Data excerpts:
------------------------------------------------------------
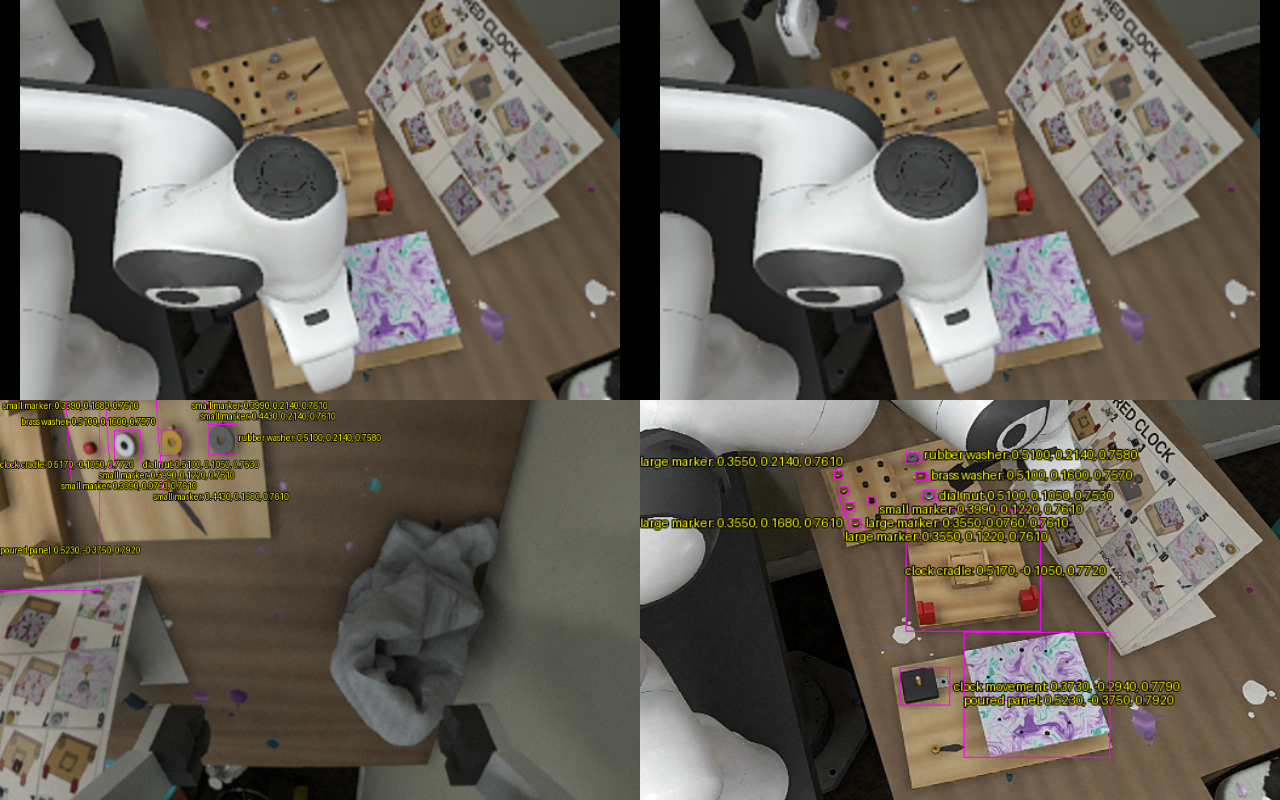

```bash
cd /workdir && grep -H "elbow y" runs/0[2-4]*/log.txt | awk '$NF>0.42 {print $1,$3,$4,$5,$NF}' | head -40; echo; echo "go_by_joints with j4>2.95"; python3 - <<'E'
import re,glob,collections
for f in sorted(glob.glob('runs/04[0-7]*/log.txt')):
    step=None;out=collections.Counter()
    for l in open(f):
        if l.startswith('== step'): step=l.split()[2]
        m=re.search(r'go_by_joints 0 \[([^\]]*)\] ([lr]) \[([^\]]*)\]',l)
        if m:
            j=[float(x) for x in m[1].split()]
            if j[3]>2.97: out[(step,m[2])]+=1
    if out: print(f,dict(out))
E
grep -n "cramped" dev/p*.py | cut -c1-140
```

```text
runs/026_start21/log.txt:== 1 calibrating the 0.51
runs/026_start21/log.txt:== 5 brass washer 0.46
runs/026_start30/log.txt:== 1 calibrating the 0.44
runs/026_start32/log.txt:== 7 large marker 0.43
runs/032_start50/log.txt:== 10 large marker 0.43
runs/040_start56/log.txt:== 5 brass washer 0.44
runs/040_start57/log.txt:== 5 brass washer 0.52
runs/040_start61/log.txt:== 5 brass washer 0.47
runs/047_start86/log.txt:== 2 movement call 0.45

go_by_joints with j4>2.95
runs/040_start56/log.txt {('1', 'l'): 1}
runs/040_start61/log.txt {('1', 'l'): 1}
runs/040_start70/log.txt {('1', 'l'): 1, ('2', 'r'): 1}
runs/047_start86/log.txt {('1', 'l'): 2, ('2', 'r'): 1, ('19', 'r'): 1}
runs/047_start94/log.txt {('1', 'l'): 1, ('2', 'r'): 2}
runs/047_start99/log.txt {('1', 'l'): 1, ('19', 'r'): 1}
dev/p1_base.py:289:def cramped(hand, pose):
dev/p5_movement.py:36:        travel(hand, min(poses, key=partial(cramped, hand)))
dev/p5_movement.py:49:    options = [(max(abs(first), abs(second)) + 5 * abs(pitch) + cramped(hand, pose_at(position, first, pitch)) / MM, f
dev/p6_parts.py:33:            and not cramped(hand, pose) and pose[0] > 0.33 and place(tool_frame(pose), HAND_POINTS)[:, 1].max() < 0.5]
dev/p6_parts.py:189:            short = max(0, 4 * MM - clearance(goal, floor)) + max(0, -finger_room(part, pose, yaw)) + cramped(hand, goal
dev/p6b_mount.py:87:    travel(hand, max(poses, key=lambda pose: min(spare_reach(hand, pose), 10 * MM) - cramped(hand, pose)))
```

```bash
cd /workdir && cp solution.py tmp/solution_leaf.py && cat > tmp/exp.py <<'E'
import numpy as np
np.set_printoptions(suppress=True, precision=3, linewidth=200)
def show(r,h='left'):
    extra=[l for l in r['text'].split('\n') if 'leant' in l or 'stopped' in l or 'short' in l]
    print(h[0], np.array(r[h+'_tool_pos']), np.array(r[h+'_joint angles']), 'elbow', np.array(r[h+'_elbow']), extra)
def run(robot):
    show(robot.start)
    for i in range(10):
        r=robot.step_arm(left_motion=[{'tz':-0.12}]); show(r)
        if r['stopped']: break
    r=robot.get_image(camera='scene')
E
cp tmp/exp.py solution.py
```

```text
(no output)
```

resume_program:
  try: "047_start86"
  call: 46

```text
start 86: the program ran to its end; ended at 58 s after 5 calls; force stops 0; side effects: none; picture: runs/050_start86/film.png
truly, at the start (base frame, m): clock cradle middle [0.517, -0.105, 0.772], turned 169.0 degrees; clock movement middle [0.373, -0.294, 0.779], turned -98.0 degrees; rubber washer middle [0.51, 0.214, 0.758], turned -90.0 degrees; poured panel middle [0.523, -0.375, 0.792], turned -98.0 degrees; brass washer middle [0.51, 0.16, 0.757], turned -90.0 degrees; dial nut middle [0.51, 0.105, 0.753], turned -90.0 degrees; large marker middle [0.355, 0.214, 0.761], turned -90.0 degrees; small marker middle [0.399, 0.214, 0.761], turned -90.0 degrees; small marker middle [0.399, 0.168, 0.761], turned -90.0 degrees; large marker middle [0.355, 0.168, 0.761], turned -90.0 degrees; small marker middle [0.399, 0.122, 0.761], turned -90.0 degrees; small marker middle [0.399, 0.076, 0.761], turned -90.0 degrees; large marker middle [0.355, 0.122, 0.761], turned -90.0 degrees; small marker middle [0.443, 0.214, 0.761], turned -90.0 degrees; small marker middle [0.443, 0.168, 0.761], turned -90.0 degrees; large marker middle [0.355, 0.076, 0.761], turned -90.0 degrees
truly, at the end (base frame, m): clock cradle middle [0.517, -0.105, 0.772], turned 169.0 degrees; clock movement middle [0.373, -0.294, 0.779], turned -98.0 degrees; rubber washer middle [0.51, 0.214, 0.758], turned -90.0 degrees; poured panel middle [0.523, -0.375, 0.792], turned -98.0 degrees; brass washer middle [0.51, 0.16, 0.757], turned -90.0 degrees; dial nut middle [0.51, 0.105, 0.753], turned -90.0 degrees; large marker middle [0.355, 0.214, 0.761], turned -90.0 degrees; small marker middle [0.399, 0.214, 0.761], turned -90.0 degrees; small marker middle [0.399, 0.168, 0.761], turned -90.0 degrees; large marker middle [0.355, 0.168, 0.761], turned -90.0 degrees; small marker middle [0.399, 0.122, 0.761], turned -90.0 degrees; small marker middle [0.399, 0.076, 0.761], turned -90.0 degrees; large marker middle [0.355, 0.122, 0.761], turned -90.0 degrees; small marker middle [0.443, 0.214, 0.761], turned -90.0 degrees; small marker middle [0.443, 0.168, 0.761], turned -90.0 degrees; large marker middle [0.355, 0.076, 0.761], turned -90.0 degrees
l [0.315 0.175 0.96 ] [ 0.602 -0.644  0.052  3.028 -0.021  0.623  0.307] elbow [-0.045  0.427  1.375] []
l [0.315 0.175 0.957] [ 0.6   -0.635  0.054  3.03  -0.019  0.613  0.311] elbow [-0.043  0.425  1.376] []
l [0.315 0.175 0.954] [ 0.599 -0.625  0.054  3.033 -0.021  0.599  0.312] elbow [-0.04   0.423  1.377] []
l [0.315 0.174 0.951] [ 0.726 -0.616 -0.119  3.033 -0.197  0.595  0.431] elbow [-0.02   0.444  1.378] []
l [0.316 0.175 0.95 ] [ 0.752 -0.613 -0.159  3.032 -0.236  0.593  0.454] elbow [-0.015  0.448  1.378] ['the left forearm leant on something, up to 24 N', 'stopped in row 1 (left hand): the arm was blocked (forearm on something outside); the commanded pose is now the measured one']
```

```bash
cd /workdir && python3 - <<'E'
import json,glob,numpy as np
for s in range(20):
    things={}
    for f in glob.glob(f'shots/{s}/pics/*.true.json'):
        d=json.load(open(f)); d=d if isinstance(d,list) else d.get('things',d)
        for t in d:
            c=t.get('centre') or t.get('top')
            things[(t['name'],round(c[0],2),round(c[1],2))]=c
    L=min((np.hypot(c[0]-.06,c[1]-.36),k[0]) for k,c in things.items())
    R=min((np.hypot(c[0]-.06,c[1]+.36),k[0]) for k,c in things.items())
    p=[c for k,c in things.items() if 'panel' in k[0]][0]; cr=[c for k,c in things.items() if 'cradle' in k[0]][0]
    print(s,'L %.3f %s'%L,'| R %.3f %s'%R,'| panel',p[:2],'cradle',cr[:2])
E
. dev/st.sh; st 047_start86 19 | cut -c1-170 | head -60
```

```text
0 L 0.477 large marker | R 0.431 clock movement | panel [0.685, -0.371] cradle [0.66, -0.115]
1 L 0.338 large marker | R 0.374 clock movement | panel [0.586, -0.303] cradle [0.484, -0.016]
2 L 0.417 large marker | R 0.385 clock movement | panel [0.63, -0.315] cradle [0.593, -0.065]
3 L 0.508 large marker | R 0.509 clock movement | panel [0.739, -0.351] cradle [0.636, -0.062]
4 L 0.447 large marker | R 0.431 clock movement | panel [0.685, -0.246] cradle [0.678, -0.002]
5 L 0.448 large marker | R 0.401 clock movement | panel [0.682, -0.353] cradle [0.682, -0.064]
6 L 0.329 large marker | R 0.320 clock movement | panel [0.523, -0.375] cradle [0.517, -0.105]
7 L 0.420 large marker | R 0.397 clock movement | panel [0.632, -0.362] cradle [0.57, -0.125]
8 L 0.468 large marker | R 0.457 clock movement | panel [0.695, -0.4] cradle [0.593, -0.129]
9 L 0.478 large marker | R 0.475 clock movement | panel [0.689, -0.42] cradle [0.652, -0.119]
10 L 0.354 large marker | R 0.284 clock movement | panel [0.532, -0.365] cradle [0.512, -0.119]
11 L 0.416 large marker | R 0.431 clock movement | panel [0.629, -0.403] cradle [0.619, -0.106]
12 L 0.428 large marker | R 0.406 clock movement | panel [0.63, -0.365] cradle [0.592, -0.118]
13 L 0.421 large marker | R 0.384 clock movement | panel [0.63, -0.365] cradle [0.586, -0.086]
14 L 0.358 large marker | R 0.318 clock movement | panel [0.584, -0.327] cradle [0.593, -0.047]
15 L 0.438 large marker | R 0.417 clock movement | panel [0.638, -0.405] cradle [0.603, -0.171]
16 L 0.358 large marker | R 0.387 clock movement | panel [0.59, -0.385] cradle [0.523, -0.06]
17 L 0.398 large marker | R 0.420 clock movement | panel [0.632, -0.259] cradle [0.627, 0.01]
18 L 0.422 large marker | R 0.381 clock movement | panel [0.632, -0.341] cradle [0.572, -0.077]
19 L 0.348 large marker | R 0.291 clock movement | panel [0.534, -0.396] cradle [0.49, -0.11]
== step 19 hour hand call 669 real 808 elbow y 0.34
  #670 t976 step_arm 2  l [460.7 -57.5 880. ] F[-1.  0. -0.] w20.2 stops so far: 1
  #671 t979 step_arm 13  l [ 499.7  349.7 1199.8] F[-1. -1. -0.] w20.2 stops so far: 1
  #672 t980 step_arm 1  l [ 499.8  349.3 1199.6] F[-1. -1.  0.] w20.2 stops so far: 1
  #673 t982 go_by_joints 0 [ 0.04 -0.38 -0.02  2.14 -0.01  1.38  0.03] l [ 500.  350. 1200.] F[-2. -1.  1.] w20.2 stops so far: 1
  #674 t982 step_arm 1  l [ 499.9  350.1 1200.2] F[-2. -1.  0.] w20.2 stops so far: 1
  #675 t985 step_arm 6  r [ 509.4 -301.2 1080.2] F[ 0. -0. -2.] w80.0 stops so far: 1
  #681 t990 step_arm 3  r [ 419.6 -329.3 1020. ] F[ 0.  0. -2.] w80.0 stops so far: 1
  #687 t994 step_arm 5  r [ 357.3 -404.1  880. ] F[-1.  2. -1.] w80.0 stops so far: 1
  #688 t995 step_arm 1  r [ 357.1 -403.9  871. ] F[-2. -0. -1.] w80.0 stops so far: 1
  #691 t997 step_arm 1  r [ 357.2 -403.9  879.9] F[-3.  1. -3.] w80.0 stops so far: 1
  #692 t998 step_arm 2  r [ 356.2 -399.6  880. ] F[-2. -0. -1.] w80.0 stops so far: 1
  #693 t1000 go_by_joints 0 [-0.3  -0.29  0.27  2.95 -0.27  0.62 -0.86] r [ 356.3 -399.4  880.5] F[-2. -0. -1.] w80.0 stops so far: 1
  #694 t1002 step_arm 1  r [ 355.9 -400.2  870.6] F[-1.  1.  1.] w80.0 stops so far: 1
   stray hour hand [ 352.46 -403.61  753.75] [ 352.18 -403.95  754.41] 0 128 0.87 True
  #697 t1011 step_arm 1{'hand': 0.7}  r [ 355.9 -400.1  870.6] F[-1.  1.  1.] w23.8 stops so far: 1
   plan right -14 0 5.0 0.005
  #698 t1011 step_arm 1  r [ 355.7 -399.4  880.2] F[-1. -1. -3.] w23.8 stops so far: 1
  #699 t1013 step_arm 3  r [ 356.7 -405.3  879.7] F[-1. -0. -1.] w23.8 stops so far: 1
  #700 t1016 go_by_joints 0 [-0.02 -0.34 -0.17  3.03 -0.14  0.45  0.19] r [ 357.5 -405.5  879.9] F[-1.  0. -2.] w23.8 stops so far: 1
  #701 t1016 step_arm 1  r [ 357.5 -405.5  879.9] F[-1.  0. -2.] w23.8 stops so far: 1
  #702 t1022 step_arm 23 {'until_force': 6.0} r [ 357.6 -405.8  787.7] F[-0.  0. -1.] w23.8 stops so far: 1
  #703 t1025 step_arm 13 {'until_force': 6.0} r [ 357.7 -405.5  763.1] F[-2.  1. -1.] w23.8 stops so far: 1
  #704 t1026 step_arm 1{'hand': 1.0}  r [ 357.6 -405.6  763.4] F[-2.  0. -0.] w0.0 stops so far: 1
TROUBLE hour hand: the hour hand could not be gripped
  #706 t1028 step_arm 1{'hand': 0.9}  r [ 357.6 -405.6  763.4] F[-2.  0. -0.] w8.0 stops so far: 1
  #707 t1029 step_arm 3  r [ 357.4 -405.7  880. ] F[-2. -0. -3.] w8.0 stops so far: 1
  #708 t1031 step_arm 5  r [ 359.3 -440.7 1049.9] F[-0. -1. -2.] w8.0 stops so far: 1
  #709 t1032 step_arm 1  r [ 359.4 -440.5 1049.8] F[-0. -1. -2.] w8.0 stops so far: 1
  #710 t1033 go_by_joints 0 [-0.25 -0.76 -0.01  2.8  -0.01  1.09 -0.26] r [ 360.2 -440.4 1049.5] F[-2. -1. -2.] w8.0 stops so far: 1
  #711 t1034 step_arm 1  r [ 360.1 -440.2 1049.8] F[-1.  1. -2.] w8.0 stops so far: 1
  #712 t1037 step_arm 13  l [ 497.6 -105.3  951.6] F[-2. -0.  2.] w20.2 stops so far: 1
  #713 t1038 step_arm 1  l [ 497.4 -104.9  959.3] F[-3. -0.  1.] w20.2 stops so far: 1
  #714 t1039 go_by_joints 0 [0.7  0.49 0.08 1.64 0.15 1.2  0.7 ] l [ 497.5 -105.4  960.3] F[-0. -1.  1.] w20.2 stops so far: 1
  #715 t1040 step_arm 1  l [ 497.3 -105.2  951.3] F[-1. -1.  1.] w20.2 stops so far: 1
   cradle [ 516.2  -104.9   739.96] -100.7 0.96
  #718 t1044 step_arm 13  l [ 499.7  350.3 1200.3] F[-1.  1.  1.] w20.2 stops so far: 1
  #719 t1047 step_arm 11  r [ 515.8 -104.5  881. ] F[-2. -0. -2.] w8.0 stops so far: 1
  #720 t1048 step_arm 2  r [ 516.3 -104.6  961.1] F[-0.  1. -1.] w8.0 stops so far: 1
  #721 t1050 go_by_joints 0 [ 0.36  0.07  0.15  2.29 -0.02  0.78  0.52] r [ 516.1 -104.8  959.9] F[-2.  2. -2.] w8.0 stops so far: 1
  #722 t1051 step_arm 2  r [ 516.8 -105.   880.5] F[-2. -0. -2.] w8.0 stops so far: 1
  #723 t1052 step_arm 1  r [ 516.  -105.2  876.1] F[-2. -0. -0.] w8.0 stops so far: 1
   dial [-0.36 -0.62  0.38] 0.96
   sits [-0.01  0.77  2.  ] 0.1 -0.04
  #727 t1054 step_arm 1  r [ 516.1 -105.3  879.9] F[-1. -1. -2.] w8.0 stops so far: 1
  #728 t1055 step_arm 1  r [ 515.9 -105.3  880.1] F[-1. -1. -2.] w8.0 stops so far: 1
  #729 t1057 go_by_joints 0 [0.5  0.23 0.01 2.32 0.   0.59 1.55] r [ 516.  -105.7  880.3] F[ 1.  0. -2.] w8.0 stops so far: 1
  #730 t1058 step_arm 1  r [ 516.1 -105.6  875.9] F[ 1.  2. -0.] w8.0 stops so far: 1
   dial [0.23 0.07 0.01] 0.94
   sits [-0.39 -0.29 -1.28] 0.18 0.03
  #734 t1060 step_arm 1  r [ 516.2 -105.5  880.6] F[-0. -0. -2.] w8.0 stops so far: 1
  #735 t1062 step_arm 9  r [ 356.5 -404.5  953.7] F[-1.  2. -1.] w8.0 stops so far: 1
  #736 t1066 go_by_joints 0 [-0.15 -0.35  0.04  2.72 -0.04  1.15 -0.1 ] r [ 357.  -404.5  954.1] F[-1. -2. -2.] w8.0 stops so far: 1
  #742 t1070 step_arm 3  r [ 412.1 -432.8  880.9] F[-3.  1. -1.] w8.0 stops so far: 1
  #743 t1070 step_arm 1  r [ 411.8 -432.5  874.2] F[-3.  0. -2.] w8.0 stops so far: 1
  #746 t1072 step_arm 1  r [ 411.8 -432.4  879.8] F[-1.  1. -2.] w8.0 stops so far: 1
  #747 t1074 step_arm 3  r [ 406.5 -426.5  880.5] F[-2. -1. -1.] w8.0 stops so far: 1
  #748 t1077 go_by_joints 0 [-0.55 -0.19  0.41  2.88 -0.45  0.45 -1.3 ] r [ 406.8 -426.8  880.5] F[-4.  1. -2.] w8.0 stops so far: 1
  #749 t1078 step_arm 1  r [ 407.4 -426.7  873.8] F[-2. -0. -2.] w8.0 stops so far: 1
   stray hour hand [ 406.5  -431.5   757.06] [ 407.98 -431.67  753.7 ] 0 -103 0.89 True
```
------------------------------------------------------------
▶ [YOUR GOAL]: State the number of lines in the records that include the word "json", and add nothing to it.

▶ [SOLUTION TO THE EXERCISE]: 3